Perhaps it will not surprise you to learn that it didn’t. Dreams of Speaking transmits this strong signal: only the novel is the magical medium.

 

Recalling my old studies, I’m reminded of the self I have never really shaken. I’m still the girl who misspells the names of theorists. Only the other day I misused the word ‘surmise.’ Despite everything I feel semi-literate most of the time. But, you know, I misspelt ‘Bhabha’ once in a proposal because I had always taken those bloody modernist and postmodern subjects – Gail’s subjects.

 

One of the great unanswered emails reads like this: ‘Dear Gail, I would like to write an essay about desire. More specifically, the desire to be desired. Could you direct me to any readings? Best, Lucky’

 

You see, as I now see, that it was of course my desire to be desired. But I was interested, genuinely interested, in what to make of this particularly reflexive, enfolding desire. And while I probably desired to be desired physically – because why the fuck wouldn’t I – the really powerful desire at that time was to be desired intellectually. I wanted to belong to a community of thinkers, and if it was not possible for Perth to muster such a group, then I desired to at least to belong to a community of one more than me.

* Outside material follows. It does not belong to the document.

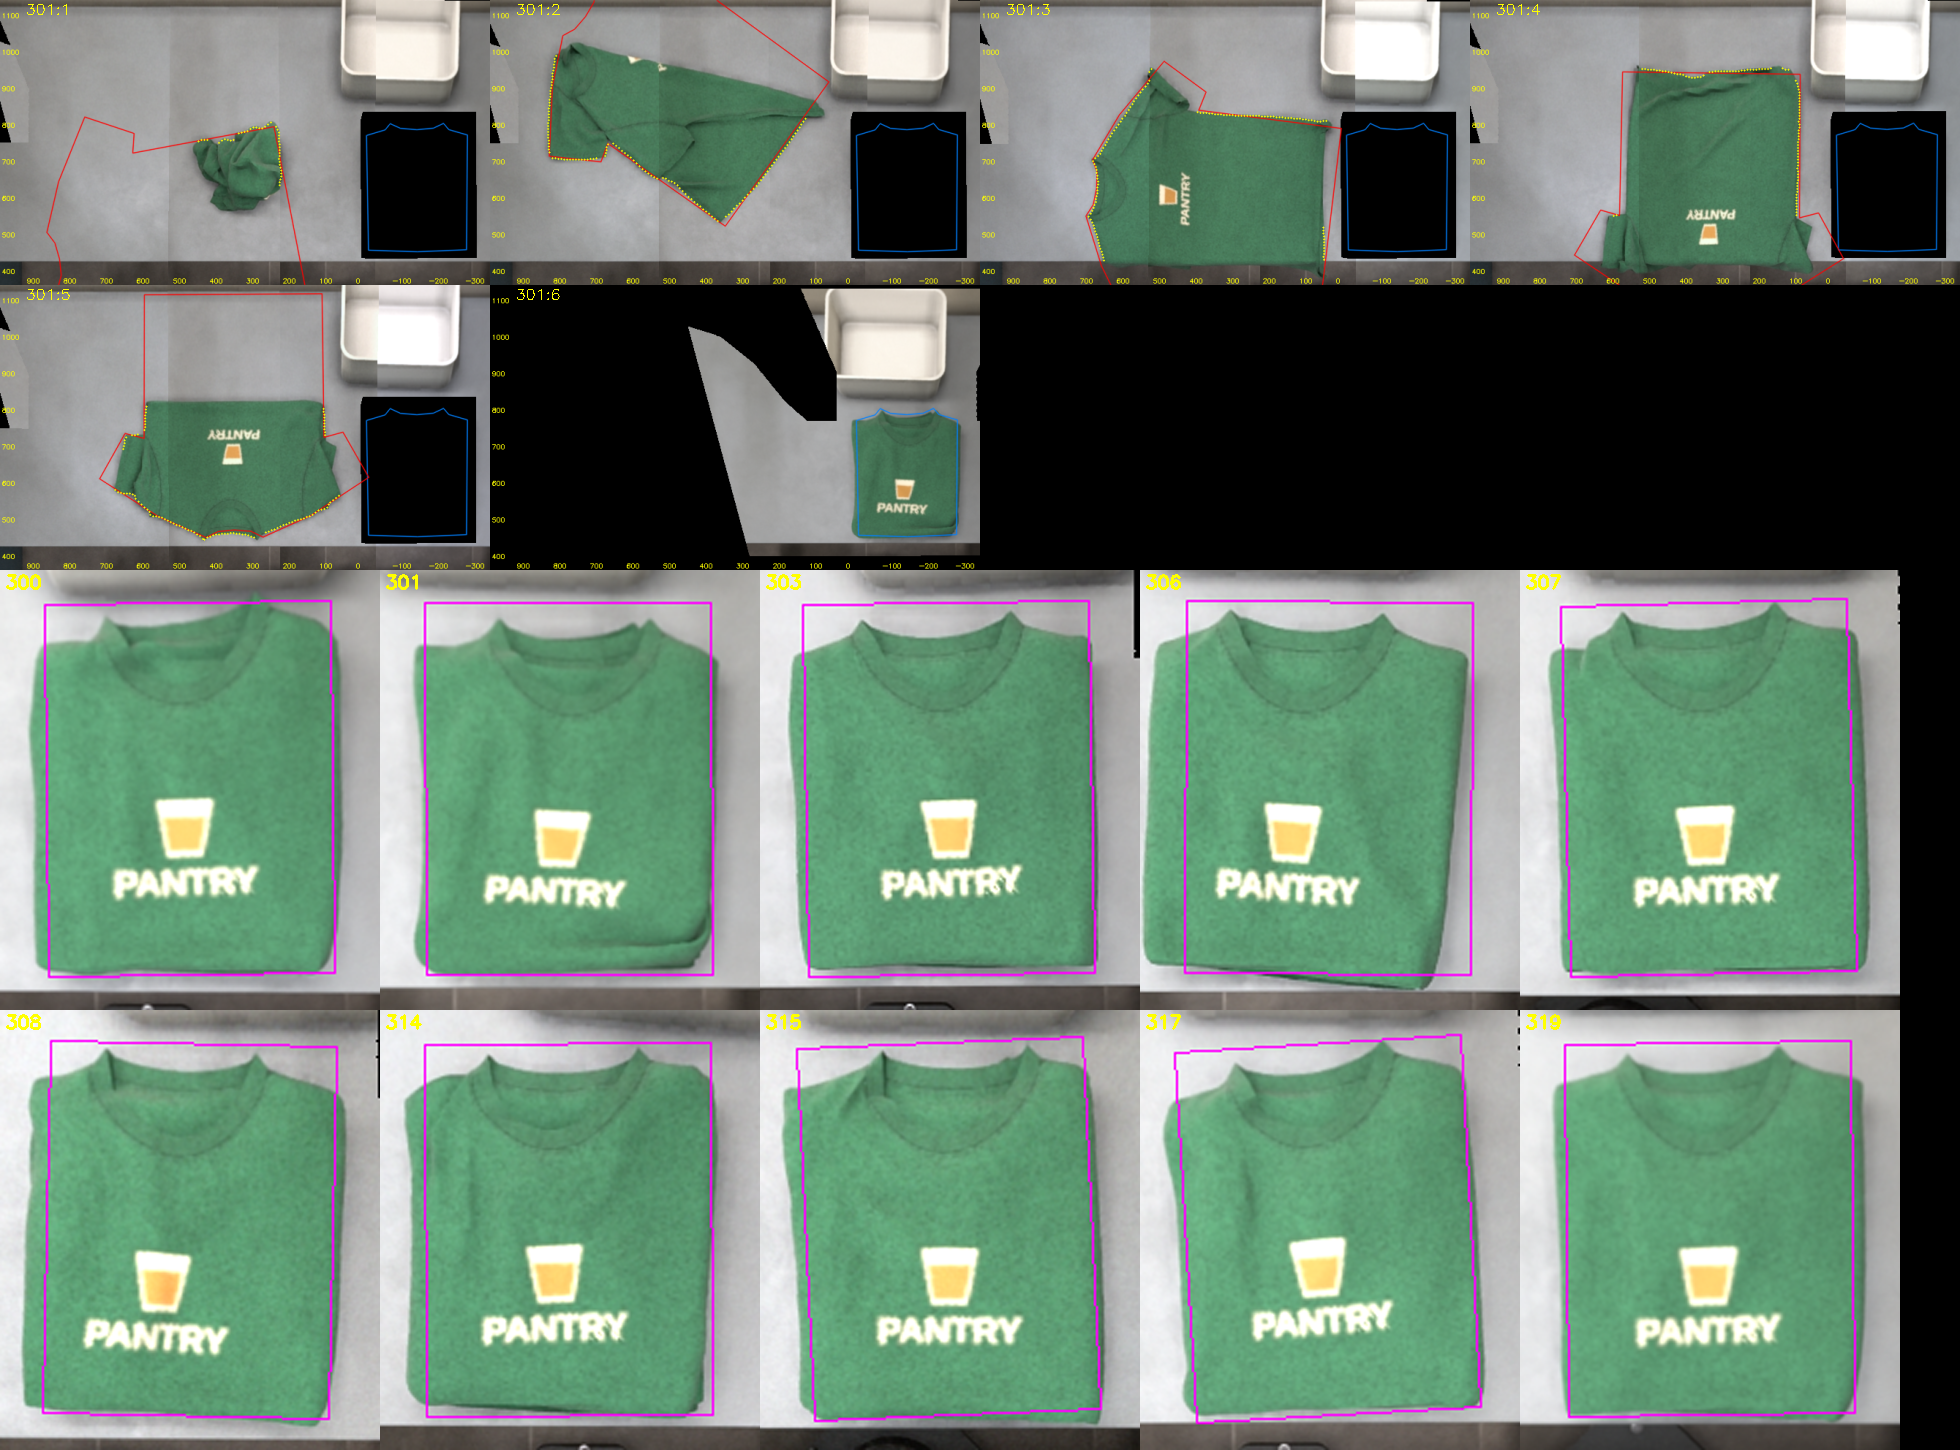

More than equals I desired to be desired by a mentor, to have recognised the brilliance I believed I had somewhere in me, buried by circumstance, contained in thuggish self-doubt.

 

The second reason Dreams of Speaking is different from the rest, and the only reason this book is special (for me), is the insertion of real-life – refracted, sure, fictionalised, but perhaps closest in feeling to some  vague idea of Gail Jones, growing up in WA, a brilliant class-traitor, the ultimate rebel against the blokey masters of Australian literature.